How to decide where Home is
I’m listening to the deep, warm voice of Laurika Rauch while scrubbing the stubborn limescale from our shower doors. She holds a singular place on my “Swiss Days” playlist. It is my own collection of songs that pulls me back to people, places, and memories that language so often fails to contain. During different stages of my life, her music has carried me through many tender, melancholy seasons. Recently, her song Huis (Home) set my thoughts drifting once again, opening the door to old memories and new reflections.

Sometimes Home splits in two
When my middle son was five, his small world and sense of home had been divided by divorce. On weekends, while I drove the children from one home to another, we listened to Laurika’s song Lisa se Klavier. My son knew every single word of the song.
At his preschool, a towering old tree anchored the playground. On difficult days, he would climb deep into its branches and quietly sing to himself. Many afternoons after work, I found him there. His small body folded into the green canopy, holding onto Laurika’s words as if they could stitch together what felt torn inside him. That image has never left me. Children have an uncanny instinct for seeking out whatever solace they can find.
Learning to build Home again
After Charl and I married, we did everything we could to create a sense of home for our blended family. It is a place where everyone can belong, breathe, and feel safe.

When we moved from Cape Town to Zürich years later, it was far more than saying goodbye to a house. It was a farewell to twenty years of belonging and safety.
Living abroad changes your idea of Home
Living in another country quietly reshapes the way you understand home. Home is no longer anchored to a physical place. You find home in a familiar Afrikaans voice note, the smell of a braai, a family video on WhatsApp or a song that catches you off guard and stays with you for the rest of the day.
Some days, our apartment in Switzerland feels more like a refuge than home — a temporary haven while snow presses against the windows and the wind sweeps through the streets. Still, we keep stitching small pieces of South Africa into our everyday lives. We braai (BBQ) in summer. Our shelves display décor that travelled across continents with us. On Sundays, we stream an Afrikaans church service. And the South African music our family sends unfailingly finds its place on my “Swiss Days” playlist.

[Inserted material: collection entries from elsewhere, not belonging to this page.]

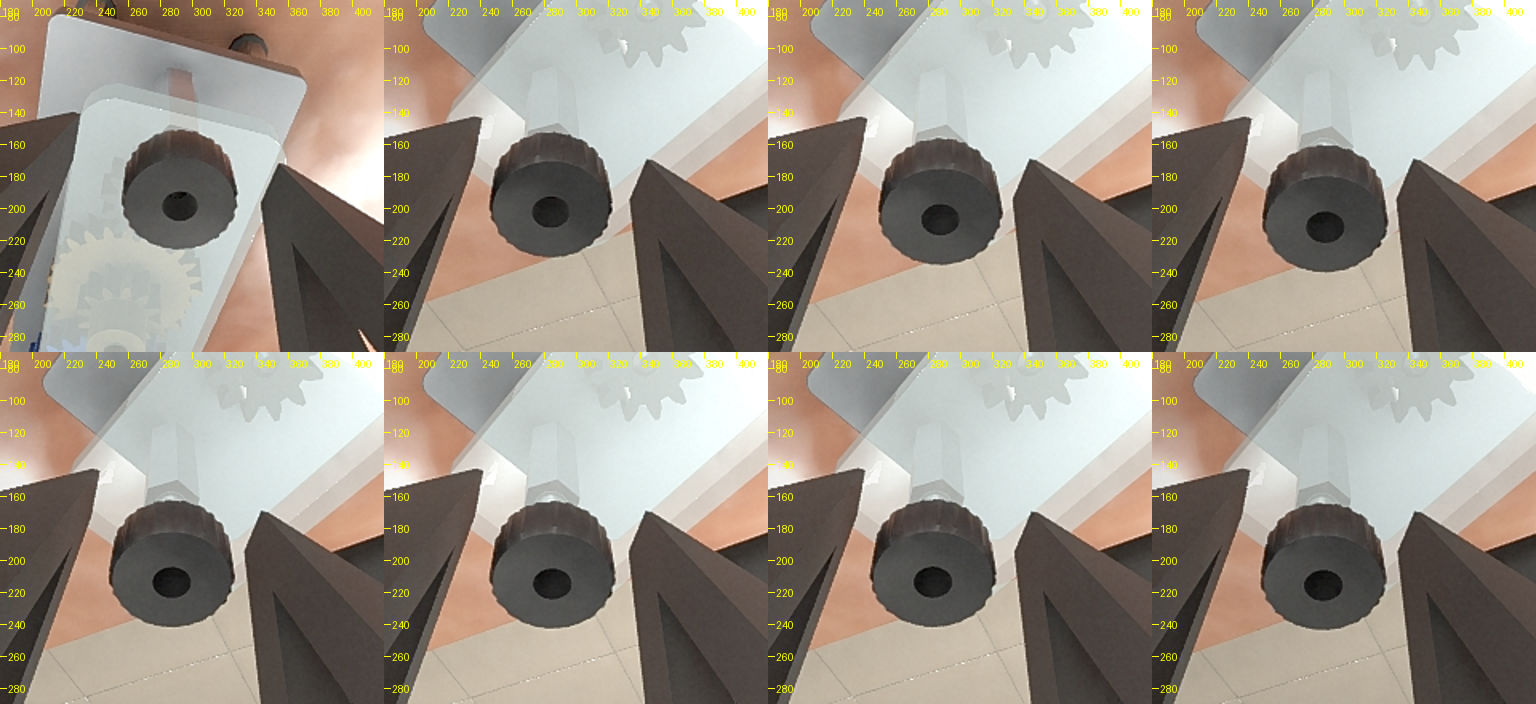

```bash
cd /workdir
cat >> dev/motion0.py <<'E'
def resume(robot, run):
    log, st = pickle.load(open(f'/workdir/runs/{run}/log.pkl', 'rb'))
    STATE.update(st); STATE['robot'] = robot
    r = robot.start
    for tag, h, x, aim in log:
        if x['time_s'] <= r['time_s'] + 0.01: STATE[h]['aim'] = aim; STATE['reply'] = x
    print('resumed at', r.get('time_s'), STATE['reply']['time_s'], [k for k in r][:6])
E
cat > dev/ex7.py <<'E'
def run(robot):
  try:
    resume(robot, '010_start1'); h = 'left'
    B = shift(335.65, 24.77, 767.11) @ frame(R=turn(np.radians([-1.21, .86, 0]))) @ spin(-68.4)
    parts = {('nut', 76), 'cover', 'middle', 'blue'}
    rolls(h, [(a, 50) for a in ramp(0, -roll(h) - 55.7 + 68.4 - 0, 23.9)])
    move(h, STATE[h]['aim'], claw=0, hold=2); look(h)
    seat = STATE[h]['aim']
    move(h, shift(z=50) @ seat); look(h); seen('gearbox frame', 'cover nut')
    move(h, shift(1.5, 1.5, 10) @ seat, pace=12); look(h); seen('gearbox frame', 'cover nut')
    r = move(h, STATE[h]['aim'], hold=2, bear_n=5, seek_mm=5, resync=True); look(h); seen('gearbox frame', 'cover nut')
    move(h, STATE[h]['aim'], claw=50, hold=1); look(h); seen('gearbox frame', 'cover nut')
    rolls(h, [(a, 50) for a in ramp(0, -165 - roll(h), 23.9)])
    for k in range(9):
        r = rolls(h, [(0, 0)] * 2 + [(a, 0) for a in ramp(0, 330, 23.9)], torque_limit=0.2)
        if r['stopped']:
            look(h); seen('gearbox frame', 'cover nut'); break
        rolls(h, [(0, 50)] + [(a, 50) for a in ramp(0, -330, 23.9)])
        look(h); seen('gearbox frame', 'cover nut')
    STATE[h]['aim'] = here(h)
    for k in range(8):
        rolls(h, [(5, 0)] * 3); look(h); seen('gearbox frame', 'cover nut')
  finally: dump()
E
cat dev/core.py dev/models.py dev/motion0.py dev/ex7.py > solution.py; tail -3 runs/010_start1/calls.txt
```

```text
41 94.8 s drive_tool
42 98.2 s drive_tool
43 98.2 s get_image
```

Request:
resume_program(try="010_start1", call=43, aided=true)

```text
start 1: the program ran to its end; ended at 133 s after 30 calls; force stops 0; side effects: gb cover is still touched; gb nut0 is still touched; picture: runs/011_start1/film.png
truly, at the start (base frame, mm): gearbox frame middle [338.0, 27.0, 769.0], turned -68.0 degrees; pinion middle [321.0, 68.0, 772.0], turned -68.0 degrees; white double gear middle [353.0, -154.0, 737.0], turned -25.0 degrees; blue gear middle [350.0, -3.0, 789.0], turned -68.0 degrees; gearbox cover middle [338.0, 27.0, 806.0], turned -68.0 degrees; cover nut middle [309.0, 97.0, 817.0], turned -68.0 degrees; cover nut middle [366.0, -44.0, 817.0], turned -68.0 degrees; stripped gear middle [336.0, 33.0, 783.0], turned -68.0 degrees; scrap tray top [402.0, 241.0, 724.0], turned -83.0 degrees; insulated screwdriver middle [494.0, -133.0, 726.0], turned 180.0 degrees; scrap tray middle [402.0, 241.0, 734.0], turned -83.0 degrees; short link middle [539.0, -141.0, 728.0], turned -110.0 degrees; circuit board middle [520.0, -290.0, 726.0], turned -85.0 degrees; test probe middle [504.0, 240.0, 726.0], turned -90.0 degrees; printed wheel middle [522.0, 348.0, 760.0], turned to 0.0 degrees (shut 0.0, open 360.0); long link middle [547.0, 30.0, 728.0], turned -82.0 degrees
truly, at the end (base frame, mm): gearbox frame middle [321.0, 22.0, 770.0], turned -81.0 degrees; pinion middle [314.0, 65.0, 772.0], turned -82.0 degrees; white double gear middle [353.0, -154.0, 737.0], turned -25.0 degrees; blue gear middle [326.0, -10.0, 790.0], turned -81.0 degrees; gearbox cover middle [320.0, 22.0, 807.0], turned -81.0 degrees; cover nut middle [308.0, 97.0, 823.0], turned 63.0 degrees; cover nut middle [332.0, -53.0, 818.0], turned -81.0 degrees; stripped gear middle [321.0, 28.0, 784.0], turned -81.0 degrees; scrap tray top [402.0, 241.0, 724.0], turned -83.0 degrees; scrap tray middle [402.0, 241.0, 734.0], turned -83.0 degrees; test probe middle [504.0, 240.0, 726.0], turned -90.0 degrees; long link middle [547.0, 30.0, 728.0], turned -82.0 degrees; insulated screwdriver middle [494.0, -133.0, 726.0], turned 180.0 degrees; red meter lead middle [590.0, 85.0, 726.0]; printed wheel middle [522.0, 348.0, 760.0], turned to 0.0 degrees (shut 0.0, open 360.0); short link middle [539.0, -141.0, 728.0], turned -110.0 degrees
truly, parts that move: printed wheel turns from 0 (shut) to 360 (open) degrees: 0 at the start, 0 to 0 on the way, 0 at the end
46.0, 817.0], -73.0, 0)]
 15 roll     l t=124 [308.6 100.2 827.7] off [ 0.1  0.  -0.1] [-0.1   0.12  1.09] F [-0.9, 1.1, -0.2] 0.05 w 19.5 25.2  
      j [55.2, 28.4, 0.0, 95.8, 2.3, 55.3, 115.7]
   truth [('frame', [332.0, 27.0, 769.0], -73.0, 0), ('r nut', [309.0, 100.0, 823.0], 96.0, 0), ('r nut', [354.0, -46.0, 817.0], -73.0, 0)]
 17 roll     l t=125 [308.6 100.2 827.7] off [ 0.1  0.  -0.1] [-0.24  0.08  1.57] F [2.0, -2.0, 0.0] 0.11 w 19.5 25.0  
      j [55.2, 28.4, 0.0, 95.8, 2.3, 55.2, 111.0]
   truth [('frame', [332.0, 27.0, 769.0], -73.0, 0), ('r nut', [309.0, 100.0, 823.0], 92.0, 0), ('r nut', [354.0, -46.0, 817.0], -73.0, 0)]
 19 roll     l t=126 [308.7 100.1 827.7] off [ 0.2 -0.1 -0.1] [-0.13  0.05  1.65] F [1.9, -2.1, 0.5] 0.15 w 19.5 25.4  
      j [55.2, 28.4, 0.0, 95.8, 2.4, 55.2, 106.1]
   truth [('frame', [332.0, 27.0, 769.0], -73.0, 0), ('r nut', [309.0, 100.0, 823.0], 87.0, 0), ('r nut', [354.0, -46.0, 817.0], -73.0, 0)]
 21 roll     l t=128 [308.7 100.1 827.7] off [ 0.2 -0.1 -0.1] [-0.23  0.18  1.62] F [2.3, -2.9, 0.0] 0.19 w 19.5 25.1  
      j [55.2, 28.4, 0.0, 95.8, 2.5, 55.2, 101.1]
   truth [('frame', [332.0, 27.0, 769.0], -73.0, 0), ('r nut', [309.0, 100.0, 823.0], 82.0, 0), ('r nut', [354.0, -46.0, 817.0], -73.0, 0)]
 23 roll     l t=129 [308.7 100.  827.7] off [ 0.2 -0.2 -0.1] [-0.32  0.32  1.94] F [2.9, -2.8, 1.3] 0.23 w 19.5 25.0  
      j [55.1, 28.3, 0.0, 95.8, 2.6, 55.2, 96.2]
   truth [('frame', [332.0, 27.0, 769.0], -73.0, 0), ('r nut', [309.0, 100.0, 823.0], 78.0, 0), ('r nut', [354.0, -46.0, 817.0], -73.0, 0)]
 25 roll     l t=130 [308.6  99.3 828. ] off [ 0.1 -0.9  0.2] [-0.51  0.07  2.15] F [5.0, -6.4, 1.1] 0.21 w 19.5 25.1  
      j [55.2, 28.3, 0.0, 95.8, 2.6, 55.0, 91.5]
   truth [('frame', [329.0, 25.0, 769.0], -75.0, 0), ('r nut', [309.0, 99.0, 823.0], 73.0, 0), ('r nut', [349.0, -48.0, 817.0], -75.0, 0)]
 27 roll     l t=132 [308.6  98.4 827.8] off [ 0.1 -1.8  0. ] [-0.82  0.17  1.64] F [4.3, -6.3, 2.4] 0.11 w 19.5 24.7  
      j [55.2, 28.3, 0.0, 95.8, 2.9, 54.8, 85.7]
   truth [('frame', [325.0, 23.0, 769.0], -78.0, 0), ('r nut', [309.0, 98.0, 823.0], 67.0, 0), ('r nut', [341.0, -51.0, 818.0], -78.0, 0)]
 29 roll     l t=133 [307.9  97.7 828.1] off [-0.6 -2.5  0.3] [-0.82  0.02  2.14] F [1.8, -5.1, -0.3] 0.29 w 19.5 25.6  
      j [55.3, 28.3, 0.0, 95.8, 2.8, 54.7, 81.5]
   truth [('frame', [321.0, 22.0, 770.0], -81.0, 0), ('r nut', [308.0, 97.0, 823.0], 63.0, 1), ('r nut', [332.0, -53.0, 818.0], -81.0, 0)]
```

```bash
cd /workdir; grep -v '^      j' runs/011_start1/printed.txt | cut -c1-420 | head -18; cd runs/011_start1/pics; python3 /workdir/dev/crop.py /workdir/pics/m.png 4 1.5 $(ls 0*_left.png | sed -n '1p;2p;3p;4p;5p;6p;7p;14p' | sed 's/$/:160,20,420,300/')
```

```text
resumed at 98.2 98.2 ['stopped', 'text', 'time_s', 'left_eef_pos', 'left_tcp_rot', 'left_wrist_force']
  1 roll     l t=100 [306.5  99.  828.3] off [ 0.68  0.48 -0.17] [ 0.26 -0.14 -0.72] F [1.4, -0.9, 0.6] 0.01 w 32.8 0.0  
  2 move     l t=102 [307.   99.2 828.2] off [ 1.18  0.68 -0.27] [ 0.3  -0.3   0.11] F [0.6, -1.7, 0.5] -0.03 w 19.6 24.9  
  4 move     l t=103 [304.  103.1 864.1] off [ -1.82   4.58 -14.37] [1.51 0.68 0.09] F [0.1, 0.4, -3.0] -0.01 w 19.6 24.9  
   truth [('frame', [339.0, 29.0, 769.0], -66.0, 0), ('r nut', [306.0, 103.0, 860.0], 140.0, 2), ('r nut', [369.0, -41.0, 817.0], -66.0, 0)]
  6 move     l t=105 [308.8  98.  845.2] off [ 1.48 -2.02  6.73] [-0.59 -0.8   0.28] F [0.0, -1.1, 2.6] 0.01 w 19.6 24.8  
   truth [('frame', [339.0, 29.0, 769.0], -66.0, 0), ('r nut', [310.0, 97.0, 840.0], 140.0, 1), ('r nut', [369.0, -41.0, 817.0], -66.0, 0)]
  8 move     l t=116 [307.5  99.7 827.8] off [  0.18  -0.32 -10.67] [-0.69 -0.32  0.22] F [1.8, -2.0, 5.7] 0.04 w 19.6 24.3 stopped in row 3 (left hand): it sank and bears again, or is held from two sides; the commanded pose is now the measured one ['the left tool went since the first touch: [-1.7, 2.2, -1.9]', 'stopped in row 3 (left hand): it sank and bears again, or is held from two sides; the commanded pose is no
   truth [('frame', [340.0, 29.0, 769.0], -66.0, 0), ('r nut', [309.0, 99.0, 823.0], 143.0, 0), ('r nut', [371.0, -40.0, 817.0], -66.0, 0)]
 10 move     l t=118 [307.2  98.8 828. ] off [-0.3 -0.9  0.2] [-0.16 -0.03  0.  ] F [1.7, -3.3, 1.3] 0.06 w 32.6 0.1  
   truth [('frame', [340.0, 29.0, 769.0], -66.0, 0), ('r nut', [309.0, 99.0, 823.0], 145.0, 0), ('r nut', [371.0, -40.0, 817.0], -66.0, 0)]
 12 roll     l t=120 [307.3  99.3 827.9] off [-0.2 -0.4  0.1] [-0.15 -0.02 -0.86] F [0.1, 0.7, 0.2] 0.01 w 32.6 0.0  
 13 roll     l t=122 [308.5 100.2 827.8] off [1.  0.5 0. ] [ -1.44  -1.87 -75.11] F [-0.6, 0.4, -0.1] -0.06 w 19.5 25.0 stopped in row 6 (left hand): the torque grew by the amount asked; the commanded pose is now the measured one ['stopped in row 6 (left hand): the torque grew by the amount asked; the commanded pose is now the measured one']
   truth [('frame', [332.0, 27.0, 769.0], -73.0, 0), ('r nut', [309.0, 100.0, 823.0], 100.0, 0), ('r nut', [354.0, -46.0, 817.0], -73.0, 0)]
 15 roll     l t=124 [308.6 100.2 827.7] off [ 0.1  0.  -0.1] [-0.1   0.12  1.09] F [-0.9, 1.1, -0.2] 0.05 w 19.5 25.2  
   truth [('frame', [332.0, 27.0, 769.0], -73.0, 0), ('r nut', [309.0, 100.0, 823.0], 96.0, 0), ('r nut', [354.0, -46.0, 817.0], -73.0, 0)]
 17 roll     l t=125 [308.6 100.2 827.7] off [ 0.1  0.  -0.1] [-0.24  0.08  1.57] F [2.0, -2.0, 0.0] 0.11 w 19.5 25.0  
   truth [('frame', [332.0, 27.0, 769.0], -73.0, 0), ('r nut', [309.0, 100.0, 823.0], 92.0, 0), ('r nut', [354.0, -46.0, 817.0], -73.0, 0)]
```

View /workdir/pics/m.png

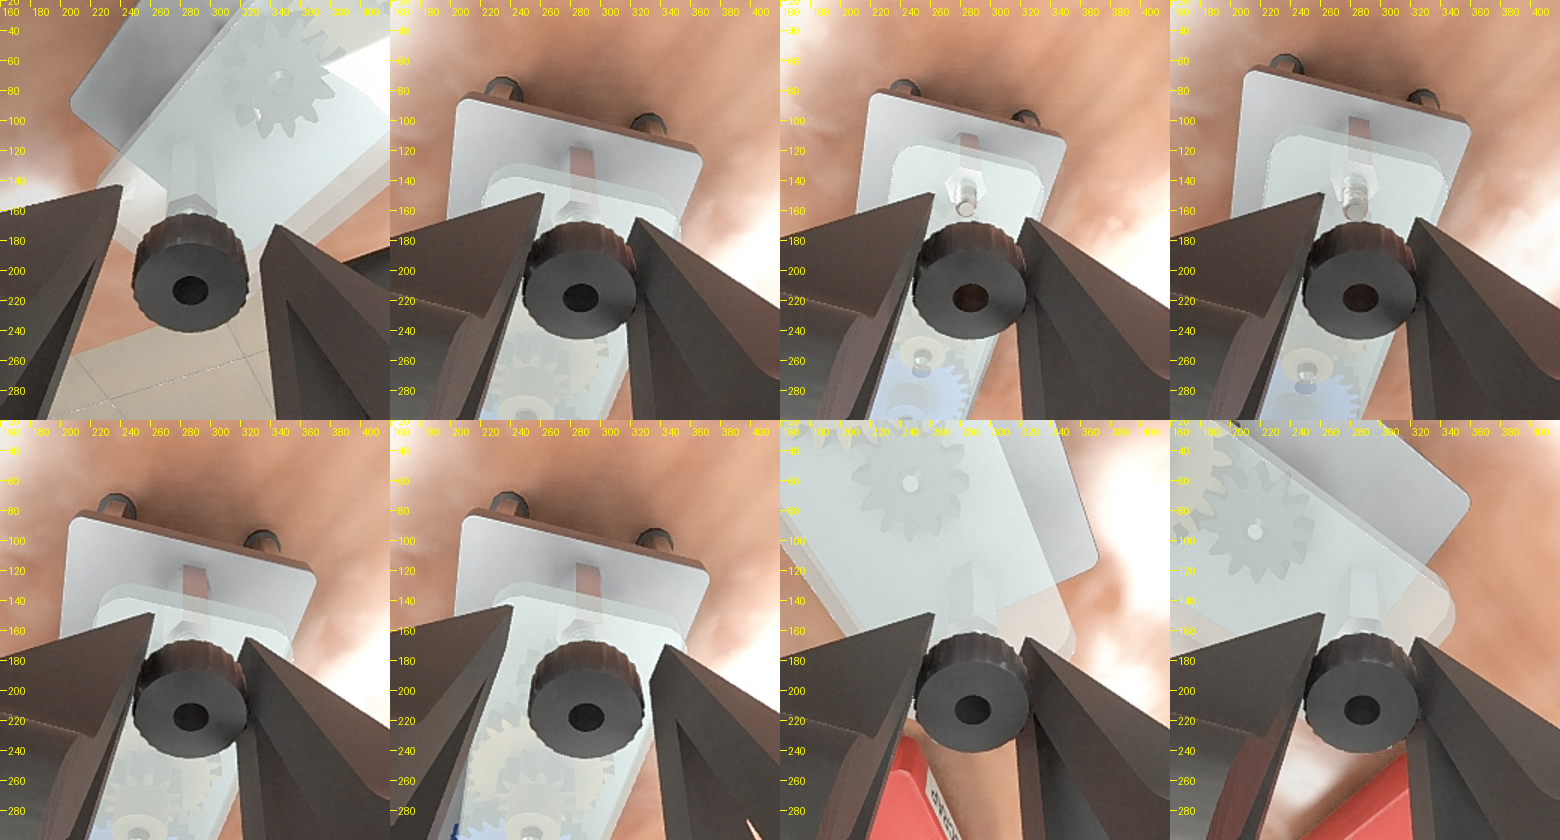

Laurika captures the deeper meaning of home so beautifully in her lyrics.
“Home is not an address. It’s your people that are your home.”
We create Home in different places
These days, it’s difficult to get everyone we love in one place. Our children live in different parts of South Africa. Family is scattered. Life moves on.
So we’ve had to rethink what “home” means. Instead of expecting everyone to return to one family house, we now choose a destination and rent a place large enough for all of us to be together, even if it’s only for a few precious days.
We’ve celebrated weddings under the stars of the Bushveld and graduations in the Cape Winelands. Last year, we celebrated my mother’s eightieth birthday on the banks of the Orange River, where she grew up. Every place becomes part of the family story.

There are always photos. Too much food. Loud conversations and easy laughter. Someone is lingering around the fire long after everyone else has gone to bed because nobody really wants the gathering to end.
Our next reunion will unfold in the shadow of Table Mountain. We want to experience Cape Town like visitors and booked hop‑on hop‑off bus tickets. The family has already chosen a holiday anthem: Hemel op Tafelberg (Heaven on Table Mountain) by Kurt Darren and Spoegwolf. Music does something extraordinary. It tucks people into melodies and lets us step back into moments years later with our whole bodies and hearts.
Home in the future after our Swiss chapter
Charl and I talk often these days about what comes next. Our Swiss chapter is slowly drawing to a close. In Switzerland, we experienced personal growth, gained a broader perspective of the world, and learned that it’s possible to live with longing in your chest.
Home has become something we understand through distance. We realised that South Africa, our birth country, is still home for us. Not because it’s perfect. Not because we ignore its challenges. We see the complexity. We understand the surprise on people’s faces. And yet…

South Africa is where our people are, and humour softens hard days. Here, the sun feels different; you can walk barefoot on warm sand and swim in the ocean. Faith is woven into everyday resilience. It’s where our hearts breathe most deeply.
People will always have opinions about where others should live. But every family carries its own story, its own longing, its own calling.
Home reshapes itself as life changes
Home, I’ve realised, is not a place you leave behind or eventually return to. It shifts and reshapes itself as life changes, expanding with every season you live through. In the end, home isn’t an address on a map. It is the belonging your heart recognises, wherever you find yourself.